I am currently spending a few days at my cousin, aka 5th sister, Debra’s, home in Webster. It is said that cousins are our first best friends in childhood. My sisters and I share a deep bond and abiding friendship with our “Debra Darling.” The opportunity to spend this much time together as adults is truly a gift.
I will meet with my oncologist this Thursday, and will inquire about genetic counseling. Following my diagnosis I requested genetic testing, as I wanted all possible information in order to make informed treatment decisions. I was vaguely familiar with the role mutated BRCA1 and BRCA2 genes play in the predisposition to breast cancer, so I requested testing for them, specifically. Apparently, though, a number of additional genes associated with hereditary breast cancer are emerging, so my genetic testing included many others, as well. According to the authors of the BioMed Research International article, Hereditary Breast Cancer: The Era of New Susceptibility Genes, “Breast cancer is the most common malignancy among females. 5%–10% of breast cancer cases are hereditary and are caused by pathogenic mutations in the considered reference BRCA1 and BRCA2 genes. As sequencing technologies evolve, more susceptible genes have been discovered and BRCA1 and BRCA2 predisposition seems to be only a part of the story.” I tested negative for both BRCA1&2, but positive for “one variant of unknown significance” (VUS) of the RAD50 gene, one of many other “cancer susceptibility” genes. It is involved in a BRCA pathway critical to DNA repair. My alteration, which results in arginine being substituted with glutamine (an amino acid with highly similar properties) is predicted by standard biochemical methods to “probably be damaging and deleterious.” However, because supporting evidence is too conflicting at this time, the clinical significance of my particular alteration “remains unclear.”

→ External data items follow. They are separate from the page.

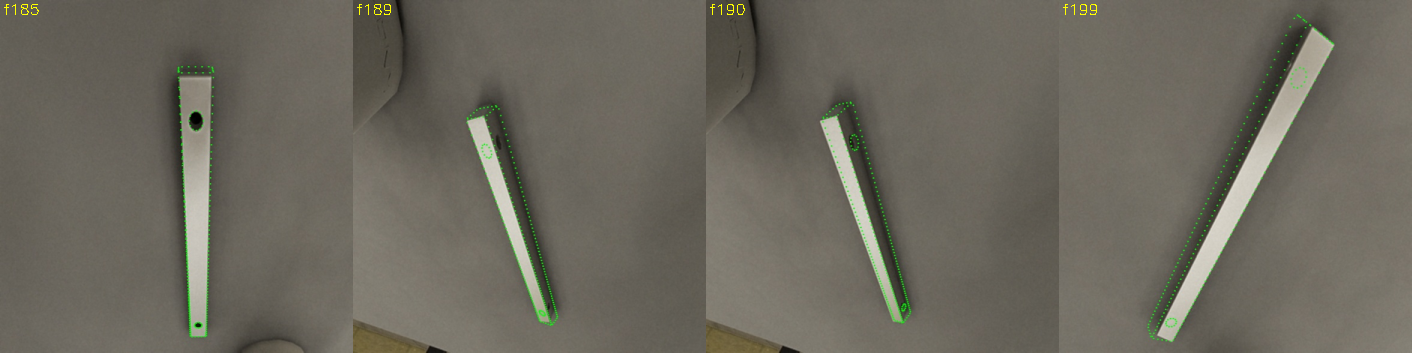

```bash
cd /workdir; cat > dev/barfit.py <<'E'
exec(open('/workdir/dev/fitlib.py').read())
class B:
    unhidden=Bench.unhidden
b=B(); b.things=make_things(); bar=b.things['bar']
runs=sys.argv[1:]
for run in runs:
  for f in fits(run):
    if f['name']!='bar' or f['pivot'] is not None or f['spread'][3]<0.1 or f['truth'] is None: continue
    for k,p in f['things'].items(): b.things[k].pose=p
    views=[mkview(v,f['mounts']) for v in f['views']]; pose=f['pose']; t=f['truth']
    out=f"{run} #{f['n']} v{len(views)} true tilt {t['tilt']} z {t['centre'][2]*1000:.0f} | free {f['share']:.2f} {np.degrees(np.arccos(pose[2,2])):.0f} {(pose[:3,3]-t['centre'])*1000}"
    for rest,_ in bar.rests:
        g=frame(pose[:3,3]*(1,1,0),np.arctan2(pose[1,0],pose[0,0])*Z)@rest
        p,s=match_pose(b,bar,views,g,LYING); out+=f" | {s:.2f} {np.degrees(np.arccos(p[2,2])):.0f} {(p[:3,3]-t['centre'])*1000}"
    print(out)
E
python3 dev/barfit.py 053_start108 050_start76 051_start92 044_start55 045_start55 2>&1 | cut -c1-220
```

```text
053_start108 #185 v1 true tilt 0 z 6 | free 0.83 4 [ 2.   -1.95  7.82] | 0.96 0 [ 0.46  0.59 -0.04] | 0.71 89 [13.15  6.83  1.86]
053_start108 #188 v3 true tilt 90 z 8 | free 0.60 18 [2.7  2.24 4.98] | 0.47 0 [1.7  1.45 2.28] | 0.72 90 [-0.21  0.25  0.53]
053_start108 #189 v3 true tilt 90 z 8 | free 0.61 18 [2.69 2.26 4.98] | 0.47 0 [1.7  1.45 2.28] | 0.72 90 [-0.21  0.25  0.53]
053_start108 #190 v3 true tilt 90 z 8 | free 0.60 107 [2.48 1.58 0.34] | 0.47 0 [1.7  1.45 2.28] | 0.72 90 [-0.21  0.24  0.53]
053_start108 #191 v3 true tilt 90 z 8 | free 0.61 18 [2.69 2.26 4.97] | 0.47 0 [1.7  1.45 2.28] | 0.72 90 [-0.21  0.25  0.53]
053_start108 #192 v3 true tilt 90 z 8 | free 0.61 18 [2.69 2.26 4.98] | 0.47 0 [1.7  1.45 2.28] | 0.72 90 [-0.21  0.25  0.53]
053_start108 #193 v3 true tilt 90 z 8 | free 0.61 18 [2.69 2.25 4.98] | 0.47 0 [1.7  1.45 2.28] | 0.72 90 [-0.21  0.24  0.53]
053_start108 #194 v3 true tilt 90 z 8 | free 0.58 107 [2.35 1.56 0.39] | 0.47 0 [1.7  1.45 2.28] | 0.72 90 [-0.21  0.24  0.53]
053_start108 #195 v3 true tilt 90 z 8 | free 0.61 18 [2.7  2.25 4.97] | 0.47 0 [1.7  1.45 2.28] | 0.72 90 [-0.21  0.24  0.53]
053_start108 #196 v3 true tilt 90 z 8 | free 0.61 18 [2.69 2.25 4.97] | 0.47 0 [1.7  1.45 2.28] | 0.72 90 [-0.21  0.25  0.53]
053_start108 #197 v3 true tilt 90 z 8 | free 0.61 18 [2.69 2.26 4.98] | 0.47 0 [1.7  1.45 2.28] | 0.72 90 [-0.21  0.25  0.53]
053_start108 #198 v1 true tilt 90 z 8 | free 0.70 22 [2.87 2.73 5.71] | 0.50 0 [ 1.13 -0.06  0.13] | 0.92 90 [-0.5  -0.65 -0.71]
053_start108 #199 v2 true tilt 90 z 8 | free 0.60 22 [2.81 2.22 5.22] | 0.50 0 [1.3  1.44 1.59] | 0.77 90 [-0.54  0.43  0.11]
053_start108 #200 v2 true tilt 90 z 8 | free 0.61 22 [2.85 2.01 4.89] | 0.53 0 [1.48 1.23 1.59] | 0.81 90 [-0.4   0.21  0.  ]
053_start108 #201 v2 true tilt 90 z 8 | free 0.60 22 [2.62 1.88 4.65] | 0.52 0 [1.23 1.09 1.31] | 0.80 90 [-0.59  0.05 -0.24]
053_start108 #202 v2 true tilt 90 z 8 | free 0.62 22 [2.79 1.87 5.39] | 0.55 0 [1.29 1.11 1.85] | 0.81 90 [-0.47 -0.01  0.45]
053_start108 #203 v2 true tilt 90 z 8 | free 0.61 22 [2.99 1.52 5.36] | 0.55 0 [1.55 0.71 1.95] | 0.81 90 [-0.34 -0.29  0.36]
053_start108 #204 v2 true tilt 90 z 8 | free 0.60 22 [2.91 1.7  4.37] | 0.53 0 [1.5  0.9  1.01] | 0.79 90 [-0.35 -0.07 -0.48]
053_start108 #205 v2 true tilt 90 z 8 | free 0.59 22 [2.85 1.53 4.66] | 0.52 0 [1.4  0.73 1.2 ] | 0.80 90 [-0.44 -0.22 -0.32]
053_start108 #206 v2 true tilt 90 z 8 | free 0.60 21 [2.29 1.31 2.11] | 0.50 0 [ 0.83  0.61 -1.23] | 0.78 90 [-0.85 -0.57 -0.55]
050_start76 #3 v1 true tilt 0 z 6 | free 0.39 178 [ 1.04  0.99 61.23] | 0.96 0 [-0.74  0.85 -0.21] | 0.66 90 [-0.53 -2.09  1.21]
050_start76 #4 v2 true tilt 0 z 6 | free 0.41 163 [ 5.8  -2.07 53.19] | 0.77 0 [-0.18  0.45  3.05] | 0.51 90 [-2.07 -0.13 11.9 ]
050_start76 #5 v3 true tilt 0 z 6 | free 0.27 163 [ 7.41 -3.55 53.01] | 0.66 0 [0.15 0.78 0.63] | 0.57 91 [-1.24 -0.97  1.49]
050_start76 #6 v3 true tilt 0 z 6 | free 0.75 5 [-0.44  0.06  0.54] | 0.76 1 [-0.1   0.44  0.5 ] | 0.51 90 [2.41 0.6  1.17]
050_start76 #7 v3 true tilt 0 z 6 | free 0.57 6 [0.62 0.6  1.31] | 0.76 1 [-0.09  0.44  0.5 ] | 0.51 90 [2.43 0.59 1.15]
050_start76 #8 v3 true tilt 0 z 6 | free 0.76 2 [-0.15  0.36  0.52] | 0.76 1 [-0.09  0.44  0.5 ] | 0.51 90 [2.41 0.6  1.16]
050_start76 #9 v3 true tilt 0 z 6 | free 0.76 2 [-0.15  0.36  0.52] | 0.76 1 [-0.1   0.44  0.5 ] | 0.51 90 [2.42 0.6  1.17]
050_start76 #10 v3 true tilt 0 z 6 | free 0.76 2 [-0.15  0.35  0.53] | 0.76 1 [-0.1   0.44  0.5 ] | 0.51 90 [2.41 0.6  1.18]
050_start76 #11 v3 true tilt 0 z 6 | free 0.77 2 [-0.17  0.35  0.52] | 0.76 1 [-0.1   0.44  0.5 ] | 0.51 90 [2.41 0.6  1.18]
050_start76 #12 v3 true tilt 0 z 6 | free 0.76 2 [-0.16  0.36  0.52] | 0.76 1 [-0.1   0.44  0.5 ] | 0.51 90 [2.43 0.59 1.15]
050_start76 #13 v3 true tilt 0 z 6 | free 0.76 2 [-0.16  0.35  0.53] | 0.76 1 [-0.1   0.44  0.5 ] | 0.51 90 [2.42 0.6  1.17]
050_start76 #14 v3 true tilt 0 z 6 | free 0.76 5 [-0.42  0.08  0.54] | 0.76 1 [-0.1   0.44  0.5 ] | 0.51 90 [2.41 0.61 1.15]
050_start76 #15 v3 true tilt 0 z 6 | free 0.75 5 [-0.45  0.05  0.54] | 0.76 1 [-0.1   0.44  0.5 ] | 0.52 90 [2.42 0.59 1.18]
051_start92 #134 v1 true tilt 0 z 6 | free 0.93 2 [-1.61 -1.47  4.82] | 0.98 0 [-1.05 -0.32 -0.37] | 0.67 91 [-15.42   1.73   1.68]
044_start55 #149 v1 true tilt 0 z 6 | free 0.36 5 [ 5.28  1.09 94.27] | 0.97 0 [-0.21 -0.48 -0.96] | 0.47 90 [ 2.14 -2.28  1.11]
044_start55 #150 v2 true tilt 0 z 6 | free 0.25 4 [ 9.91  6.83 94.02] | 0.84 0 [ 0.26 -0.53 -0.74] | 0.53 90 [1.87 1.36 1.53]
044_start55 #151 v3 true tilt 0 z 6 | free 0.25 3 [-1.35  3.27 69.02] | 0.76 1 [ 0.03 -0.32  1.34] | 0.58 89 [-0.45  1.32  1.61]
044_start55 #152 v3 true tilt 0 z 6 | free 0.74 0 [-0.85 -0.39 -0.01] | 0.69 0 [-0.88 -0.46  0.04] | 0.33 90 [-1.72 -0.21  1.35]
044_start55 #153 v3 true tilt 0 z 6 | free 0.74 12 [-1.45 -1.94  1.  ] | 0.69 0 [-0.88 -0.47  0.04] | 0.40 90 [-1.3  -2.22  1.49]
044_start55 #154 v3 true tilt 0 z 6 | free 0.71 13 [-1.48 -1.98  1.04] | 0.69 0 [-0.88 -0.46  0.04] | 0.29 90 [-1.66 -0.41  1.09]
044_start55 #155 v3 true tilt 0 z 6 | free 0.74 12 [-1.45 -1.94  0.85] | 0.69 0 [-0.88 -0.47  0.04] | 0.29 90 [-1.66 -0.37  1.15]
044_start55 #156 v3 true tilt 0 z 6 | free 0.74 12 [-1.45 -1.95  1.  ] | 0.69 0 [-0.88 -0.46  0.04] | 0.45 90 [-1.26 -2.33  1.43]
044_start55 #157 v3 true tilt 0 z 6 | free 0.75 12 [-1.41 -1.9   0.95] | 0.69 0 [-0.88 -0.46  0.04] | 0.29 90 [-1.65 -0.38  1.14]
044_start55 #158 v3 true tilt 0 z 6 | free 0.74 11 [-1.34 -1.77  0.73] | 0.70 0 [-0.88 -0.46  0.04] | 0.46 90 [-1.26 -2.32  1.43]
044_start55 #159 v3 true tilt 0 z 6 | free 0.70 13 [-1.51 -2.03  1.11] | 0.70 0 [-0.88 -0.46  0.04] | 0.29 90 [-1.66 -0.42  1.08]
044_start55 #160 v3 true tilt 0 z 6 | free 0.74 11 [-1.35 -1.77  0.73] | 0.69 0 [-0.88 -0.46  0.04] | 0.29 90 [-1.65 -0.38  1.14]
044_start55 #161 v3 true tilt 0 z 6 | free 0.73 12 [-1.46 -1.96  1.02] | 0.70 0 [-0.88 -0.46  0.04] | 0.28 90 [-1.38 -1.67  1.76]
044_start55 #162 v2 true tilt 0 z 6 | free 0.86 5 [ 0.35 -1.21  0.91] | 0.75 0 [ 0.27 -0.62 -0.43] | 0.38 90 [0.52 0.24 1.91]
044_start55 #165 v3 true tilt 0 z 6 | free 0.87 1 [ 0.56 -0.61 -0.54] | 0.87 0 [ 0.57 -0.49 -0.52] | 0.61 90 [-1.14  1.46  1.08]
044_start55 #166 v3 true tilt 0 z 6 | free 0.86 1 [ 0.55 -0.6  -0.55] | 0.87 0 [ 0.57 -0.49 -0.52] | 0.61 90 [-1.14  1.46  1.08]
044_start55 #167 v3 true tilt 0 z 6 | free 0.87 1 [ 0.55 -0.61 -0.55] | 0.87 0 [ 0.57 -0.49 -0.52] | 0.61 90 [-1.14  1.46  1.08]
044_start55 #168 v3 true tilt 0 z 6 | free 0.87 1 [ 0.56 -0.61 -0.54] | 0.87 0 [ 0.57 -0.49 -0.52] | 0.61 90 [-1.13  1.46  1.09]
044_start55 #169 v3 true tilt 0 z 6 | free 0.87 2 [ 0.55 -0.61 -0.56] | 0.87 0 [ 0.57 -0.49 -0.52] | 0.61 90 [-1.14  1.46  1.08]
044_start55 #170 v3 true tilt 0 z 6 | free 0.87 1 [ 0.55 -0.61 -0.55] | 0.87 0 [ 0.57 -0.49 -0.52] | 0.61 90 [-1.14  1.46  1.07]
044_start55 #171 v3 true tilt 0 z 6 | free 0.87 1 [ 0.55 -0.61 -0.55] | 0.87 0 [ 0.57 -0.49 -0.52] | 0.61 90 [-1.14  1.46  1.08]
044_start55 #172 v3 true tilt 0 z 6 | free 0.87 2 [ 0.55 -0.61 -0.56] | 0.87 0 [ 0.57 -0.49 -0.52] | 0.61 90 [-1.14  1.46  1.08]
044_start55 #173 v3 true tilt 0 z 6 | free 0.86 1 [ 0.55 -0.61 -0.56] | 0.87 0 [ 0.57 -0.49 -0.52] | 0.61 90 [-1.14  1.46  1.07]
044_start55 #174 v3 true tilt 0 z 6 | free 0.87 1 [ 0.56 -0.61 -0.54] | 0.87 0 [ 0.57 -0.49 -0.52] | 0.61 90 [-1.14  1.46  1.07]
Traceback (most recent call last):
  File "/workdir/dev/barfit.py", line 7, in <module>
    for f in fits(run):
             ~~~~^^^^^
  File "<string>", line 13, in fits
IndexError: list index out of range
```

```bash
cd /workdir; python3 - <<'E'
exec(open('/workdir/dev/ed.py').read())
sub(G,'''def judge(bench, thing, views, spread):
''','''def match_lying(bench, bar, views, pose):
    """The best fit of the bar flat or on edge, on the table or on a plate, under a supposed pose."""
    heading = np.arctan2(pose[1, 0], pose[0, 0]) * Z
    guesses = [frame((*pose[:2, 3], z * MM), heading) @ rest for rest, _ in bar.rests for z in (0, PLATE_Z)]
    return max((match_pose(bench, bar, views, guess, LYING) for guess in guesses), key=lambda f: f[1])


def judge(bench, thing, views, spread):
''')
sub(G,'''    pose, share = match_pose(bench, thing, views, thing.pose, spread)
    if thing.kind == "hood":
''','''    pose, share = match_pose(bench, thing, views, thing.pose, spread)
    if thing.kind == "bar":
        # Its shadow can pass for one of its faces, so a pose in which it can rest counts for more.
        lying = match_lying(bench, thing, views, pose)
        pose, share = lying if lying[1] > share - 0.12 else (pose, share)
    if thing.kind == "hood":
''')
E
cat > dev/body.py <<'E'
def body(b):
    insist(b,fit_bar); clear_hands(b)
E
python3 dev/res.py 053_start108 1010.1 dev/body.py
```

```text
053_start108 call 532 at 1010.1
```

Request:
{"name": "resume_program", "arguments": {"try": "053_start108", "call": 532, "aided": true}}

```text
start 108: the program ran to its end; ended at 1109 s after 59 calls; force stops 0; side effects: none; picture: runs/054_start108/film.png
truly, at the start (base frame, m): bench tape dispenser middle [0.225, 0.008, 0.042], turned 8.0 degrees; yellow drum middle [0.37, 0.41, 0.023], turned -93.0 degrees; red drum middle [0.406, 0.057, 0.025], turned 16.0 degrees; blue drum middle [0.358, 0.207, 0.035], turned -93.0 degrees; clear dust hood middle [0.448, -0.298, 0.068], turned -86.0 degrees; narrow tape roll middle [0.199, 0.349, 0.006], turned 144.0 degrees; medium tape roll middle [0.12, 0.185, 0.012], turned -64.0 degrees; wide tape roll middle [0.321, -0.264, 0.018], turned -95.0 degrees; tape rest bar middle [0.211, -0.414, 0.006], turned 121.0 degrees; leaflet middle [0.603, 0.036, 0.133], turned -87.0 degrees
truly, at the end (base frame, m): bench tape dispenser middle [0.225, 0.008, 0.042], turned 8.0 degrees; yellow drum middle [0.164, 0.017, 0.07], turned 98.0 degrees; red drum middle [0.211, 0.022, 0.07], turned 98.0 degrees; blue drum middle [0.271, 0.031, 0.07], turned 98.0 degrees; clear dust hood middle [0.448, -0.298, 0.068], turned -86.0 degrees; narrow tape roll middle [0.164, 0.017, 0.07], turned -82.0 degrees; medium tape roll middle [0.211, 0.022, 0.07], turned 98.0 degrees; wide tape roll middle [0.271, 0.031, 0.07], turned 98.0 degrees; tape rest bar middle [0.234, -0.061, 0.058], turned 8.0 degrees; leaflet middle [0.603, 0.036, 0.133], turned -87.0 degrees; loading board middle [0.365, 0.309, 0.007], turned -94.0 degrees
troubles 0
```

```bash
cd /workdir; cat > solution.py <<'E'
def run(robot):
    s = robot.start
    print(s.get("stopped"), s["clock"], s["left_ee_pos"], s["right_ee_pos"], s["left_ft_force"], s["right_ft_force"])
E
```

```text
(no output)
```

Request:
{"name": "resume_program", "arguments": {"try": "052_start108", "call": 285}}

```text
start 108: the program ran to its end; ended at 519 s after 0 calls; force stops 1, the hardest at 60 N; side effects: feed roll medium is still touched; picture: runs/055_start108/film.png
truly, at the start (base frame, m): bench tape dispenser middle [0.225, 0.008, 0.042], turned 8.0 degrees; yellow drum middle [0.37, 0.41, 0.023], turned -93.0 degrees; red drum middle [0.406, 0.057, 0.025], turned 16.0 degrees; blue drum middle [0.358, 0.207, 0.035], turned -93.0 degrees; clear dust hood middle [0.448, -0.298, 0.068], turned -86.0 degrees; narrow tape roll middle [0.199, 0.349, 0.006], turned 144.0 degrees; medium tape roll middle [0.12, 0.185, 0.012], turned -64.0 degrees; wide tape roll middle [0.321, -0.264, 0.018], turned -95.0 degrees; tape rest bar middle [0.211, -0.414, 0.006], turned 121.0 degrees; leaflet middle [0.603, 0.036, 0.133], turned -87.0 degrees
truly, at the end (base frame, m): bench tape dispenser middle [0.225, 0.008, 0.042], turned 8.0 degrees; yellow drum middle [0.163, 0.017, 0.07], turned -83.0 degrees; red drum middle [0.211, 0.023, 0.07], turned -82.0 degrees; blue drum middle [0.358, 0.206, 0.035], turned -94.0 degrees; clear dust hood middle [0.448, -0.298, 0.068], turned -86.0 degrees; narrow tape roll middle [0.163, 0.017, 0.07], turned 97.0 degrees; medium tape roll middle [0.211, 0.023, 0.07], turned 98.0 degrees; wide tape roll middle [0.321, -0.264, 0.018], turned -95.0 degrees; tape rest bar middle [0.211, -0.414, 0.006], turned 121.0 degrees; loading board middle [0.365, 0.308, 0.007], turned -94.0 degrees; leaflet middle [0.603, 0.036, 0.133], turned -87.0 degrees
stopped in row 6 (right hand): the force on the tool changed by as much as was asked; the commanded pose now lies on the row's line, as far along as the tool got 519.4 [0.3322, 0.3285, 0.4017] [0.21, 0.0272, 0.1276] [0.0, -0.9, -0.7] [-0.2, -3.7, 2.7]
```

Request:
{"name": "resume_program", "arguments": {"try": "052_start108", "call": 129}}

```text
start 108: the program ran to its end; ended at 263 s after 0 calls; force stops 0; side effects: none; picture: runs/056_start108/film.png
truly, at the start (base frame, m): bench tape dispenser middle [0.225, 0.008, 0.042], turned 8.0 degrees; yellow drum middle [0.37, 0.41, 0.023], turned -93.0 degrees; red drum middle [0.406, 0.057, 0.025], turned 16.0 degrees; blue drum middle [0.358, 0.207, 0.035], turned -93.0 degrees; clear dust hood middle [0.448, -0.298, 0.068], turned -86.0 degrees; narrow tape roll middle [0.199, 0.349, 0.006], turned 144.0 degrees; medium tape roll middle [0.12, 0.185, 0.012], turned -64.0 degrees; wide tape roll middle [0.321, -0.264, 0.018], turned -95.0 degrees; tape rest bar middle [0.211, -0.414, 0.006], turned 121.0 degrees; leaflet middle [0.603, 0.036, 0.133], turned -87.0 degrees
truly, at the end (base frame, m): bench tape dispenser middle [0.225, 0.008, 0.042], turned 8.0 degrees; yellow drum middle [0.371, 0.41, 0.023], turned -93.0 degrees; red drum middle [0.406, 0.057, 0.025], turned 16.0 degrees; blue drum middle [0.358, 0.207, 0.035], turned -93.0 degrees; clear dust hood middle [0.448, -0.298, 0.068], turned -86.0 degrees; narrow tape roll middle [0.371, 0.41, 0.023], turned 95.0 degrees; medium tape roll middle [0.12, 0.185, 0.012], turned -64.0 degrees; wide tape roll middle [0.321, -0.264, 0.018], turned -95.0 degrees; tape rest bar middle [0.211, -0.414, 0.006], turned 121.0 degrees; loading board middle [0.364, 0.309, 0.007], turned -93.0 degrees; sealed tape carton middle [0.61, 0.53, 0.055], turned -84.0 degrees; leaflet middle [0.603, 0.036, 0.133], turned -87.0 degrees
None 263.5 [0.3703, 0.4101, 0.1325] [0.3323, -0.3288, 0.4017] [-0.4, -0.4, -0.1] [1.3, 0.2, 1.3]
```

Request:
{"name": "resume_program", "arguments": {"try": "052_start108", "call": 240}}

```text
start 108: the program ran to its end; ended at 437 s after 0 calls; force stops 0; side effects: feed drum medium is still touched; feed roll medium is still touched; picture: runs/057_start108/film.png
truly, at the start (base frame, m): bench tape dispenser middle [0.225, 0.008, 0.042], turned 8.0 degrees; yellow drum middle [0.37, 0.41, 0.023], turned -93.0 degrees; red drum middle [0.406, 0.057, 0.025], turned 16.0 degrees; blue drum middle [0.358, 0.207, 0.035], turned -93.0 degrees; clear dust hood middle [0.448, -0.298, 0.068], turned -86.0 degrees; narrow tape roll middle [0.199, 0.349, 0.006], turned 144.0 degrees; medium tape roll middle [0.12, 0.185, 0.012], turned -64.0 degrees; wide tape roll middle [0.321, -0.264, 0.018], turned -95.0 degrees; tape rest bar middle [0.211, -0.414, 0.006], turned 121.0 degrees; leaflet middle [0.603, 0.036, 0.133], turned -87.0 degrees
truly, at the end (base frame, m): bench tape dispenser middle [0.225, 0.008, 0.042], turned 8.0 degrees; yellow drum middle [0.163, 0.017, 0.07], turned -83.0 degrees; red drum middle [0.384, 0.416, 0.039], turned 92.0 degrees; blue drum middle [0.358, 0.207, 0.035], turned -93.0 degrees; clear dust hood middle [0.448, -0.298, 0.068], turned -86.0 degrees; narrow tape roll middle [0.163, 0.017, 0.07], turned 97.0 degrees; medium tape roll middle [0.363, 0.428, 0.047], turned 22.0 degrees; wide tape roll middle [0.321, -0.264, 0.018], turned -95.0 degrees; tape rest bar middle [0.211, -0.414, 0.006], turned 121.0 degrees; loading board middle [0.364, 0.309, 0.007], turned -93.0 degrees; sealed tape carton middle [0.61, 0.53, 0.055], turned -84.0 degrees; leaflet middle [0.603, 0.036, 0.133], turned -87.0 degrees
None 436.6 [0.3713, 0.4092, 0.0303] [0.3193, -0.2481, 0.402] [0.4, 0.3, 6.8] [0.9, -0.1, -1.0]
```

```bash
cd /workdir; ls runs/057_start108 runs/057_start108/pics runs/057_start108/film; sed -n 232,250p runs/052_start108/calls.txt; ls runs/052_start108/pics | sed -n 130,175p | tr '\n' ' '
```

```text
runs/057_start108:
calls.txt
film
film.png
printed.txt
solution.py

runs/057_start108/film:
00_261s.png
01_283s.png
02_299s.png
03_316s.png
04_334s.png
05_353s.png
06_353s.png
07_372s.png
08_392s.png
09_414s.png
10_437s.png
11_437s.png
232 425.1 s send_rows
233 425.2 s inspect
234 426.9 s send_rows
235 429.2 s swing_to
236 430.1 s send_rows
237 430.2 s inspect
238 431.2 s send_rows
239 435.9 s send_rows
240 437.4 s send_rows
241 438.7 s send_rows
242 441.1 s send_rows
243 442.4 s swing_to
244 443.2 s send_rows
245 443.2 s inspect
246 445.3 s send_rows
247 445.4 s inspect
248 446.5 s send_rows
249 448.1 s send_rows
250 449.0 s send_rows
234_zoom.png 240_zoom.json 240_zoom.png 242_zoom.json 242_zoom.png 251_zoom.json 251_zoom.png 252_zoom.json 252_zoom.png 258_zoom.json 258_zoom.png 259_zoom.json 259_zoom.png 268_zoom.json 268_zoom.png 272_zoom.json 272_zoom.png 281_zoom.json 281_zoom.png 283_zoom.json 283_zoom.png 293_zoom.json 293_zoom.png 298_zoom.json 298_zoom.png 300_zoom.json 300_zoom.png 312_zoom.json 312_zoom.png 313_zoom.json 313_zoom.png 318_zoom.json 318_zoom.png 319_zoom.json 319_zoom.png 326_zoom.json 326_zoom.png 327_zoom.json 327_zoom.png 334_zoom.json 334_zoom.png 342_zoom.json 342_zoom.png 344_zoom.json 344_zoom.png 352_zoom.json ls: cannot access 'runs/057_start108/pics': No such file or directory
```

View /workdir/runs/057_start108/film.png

The report describes variants of unknown significance (VUS) as “alterations with limited and/or conflicting evidence regarding pathogenicity. Medical management is to be based on personal/family history, not VUS carrier status.” While other variations of the RAD50 gene are known to contribute to the incidence of breast cancer, research and evidence about my specific variant (R1200Q) is simply too conflicting at the present time to provide clear clinical significance. My particular variation has not (yet) been proven to increase risk for disease, or to be the cause of the disease within a family. But, it is a genetic mutation. So, I am both curious and concerned about that. There is still a great deal of work to do on this variant, and many others. The human genome is incredibly complicated and complex, and we have certainly entered into a highly advanced era of medical technology. Advances are being made, it seems, at light speed.